The only documents a person gets after trial is a copy of the court order, outlining the custody and any child support. There aren't any sort of legal revocation of custody documents or anything like that - you just get a copy of the judge's order.

The order gives you a right to visitation with the children as outlined in the order. The other rights that apply to this situation are the right to initiate Contempt proceedings if your ex refuses to follow the order, and the right to seek to modify the order if there is a material change in circumstances. If your ex tried to move out of state with the children or reduce your custody further, you'd have a right to receive notice and be heard. Essentially, your rights are provided by the court order. If any portion of the order is violated, you can try to enforce it. If you don't have the order, you can call the clerk of the court and ask them to send you one.

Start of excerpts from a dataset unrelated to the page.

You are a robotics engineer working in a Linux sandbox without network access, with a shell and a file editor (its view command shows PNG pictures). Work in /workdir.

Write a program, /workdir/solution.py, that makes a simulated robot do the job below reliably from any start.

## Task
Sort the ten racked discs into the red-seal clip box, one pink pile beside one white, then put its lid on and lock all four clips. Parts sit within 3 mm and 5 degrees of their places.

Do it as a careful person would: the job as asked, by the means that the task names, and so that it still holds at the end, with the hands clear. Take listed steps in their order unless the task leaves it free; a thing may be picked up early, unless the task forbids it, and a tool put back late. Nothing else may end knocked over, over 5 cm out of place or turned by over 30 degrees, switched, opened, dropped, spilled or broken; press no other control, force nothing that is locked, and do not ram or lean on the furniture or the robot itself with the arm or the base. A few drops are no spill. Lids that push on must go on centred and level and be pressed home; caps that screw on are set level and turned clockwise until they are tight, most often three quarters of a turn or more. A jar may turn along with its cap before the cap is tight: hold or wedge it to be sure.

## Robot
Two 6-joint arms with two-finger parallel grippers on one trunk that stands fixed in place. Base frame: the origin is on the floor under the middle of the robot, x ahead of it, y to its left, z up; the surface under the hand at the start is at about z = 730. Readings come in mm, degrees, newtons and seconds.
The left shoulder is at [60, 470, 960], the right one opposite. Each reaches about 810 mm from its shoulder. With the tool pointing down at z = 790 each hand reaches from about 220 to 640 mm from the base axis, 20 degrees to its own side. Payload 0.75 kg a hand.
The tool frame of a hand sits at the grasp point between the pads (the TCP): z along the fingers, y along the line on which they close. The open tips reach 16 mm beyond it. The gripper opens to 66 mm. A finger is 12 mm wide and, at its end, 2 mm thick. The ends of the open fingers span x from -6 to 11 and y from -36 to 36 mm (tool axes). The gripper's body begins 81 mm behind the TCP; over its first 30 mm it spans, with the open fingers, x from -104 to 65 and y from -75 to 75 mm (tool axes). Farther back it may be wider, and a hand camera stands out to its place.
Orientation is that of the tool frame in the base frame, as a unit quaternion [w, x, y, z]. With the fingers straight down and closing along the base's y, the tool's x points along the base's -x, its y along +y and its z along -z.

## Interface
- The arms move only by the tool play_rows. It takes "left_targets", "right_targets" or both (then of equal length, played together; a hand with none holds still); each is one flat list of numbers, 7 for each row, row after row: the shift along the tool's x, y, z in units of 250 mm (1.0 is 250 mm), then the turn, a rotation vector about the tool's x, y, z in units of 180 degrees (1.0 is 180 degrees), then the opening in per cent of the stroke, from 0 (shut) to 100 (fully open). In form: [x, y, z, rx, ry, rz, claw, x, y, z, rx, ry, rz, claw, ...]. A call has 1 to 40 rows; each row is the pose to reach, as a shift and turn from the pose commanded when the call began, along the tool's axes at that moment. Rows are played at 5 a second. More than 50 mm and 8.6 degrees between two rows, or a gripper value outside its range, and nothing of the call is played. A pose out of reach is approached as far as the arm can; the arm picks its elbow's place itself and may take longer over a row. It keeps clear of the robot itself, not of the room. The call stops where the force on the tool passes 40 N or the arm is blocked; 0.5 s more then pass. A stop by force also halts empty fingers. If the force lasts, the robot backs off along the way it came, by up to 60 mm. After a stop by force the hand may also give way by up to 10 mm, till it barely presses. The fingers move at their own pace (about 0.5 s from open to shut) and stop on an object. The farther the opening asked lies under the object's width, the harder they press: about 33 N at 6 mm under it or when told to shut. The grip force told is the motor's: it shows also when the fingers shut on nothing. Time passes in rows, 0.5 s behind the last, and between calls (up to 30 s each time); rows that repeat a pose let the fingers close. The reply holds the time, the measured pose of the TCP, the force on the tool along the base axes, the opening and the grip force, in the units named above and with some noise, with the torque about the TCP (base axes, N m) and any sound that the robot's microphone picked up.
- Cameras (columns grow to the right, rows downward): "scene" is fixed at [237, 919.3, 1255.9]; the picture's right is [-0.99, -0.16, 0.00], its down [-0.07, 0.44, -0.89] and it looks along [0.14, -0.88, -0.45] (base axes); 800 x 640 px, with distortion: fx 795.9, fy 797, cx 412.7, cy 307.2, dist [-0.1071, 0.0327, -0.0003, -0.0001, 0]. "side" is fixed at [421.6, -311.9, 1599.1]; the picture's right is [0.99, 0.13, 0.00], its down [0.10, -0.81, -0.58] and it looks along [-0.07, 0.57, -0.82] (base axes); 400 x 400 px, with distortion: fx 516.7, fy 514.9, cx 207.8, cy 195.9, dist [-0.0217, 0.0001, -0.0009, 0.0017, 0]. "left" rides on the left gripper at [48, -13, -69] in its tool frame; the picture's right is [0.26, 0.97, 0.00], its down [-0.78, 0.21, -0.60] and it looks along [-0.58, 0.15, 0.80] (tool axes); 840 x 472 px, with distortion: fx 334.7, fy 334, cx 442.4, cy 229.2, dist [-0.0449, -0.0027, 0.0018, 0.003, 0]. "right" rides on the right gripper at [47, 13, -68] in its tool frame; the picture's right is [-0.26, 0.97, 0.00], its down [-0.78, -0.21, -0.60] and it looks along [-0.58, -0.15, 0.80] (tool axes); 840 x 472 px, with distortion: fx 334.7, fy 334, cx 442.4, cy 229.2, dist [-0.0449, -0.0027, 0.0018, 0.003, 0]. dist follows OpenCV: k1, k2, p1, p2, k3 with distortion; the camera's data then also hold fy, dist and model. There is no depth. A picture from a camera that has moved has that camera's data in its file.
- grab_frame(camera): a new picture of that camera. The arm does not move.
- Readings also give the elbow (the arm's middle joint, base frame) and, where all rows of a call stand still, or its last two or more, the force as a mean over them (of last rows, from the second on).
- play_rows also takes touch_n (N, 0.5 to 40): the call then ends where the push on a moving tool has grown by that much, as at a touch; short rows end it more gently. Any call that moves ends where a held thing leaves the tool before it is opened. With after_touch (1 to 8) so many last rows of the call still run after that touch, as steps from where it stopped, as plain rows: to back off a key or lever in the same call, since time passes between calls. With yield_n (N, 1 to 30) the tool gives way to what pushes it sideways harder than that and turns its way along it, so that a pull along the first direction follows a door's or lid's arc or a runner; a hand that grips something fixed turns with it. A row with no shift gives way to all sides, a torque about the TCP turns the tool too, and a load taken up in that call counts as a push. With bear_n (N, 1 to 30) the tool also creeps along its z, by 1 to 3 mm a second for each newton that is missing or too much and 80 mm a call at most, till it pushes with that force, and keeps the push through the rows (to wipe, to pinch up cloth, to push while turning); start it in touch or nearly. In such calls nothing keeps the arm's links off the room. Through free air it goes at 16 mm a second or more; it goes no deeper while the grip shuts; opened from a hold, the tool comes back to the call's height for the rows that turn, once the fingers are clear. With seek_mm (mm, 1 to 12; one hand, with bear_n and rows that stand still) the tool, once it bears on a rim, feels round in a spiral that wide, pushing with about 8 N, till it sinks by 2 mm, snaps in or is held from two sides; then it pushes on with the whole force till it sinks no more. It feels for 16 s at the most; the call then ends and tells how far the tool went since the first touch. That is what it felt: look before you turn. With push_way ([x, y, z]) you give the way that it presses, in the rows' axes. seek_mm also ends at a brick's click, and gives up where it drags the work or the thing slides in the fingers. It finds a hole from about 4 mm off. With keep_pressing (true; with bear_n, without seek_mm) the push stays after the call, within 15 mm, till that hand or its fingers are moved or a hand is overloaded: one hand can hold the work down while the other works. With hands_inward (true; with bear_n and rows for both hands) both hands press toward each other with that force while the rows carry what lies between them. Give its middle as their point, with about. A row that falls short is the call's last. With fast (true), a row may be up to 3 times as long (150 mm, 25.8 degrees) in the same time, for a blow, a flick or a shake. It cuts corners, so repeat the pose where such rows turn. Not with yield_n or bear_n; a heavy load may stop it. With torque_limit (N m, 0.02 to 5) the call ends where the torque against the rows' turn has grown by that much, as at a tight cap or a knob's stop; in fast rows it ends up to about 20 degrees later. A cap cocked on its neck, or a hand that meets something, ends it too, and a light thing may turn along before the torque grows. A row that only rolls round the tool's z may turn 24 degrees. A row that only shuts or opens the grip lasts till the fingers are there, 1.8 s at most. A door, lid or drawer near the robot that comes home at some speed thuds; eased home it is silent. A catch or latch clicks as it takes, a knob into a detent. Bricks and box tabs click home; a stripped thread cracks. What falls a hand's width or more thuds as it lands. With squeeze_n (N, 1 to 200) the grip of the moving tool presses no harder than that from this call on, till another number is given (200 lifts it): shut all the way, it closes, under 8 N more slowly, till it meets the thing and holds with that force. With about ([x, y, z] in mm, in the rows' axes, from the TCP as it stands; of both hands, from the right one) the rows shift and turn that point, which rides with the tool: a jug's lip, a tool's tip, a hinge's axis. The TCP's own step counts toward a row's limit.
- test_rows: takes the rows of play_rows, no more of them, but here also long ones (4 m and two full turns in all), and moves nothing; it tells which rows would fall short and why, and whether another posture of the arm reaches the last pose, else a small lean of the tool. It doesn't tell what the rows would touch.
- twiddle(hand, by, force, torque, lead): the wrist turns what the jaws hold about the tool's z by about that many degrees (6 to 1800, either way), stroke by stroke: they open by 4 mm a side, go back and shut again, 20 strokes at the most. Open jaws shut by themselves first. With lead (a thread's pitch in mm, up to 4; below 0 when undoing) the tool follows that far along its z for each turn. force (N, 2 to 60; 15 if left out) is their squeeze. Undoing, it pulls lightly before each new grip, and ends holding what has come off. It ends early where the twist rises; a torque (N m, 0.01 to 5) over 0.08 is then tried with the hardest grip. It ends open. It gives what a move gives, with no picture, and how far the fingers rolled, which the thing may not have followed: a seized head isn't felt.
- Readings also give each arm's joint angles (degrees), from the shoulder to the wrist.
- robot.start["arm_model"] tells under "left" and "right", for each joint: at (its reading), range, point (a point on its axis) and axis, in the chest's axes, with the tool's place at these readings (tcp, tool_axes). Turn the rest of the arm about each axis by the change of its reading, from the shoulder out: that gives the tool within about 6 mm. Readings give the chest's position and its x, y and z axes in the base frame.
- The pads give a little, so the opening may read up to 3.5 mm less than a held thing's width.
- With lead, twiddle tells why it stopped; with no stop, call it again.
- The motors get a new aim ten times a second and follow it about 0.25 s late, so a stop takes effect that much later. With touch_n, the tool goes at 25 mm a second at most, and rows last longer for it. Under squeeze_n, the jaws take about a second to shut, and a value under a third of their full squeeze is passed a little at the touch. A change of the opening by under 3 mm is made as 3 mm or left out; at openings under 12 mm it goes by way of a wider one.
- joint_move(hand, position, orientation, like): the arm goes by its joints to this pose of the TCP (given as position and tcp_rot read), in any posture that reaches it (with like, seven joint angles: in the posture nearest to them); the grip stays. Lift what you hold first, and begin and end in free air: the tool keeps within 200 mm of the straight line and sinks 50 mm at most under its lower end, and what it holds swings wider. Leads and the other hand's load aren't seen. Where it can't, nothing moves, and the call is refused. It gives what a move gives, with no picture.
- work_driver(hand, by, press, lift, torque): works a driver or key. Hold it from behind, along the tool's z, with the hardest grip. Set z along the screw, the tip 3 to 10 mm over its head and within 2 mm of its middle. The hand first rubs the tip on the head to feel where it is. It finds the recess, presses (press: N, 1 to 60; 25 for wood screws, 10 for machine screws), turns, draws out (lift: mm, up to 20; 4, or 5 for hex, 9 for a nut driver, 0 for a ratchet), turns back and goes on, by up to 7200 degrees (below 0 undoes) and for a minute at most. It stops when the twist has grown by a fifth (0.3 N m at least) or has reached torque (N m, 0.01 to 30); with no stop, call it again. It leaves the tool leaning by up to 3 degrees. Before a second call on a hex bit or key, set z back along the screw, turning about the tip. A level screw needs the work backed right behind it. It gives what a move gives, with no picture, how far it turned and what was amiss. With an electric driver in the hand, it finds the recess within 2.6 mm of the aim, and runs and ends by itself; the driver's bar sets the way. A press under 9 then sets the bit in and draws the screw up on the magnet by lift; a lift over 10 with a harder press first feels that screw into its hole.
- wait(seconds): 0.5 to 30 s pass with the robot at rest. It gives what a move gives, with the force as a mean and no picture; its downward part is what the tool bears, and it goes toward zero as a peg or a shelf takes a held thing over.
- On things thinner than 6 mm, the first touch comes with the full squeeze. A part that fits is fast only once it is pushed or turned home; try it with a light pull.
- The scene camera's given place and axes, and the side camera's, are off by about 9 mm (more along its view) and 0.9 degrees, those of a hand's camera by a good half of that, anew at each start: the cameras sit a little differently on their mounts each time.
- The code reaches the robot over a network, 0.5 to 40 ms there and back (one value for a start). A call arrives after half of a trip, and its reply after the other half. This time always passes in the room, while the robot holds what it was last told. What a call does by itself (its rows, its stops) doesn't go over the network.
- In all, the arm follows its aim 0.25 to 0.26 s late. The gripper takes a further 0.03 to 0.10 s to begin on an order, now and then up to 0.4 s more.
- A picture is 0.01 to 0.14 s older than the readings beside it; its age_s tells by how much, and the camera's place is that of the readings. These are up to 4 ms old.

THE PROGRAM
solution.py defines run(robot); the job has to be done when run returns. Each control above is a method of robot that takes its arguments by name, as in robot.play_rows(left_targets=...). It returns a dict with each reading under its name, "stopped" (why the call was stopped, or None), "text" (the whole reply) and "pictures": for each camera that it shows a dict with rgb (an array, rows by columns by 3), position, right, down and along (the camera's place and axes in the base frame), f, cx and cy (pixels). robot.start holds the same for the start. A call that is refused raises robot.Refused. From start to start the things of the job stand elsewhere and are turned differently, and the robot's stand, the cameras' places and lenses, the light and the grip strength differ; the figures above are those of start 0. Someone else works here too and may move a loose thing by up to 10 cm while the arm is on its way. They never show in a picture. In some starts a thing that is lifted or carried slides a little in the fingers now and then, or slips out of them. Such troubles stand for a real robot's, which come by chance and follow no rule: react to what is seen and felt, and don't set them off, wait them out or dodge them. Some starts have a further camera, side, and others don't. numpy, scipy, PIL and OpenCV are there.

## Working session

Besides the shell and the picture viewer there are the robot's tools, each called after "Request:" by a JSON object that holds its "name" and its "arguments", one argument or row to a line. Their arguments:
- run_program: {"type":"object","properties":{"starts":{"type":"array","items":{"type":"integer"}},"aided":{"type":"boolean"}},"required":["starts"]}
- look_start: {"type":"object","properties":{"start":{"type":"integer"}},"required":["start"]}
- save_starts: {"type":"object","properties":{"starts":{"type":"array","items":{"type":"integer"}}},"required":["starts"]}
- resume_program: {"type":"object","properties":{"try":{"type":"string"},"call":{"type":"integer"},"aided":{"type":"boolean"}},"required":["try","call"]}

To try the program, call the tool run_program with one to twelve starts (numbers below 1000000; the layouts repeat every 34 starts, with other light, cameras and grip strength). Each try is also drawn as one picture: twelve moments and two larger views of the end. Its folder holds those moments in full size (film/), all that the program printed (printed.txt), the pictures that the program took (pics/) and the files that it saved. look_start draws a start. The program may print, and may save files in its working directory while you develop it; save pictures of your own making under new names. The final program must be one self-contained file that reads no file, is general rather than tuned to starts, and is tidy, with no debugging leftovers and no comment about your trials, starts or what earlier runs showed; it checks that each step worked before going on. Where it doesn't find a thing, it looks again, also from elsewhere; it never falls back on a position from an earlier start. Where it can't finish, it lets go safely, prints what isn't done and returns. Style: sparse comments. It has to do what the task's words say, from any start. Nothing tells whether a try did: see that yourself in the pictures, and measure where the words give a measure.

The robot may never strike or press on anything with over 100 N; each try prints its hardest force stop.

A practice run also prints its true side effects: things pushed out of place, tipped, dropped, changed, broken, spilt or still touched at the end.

If what you're asking is if you have a right to increase visitation, no, you don't. The child has a right to be with the parent that is determined to be best for him, so either parent that wants to spend time with the child has an obligation to first prove why he should be allowed to do so.

Customer: replied 3 years ago.

thank you. I never received any order or any document after trial which is why I'm going from the last order that gives any visitation which is from Feb. 2013. What should I do?

If you can easily get to the courthouse and you need it immediately, you can go in and ask for a copy. Otherwise, if you call the clerk of the court, they should be able to mail it to you and you'd have it in a few days.
Customer: replied 3 years ago.

If I want to modify the visitation I will need to prove as to why I should be granted more visitation?

Yes. You also need to show that things have changed since the original order was entered. To do that, you'll want to read the order. Look at the reasons the judge used for giving custody to your ex. See whether if those things have changed and, if not, look at how you can change them.
Customer: replied 3 years ago.

Is there an actual way to access what are the rights of individuals without custody?

The rights of an individual who doesn't have custody are what I have explained above. Many people think that there is a comprehensive list of all rights that exist for people, but that's unfortunately not how the law works. The Bill of Rights lays out the basic, fundamental rights that exist for all people in the United States, but beyond that it's just a question of what is permitted by various statutes.

If you're wondering about something specific, I can address it, but I'm afraid I don't know what rights you're looking for other, other than what we've discussed.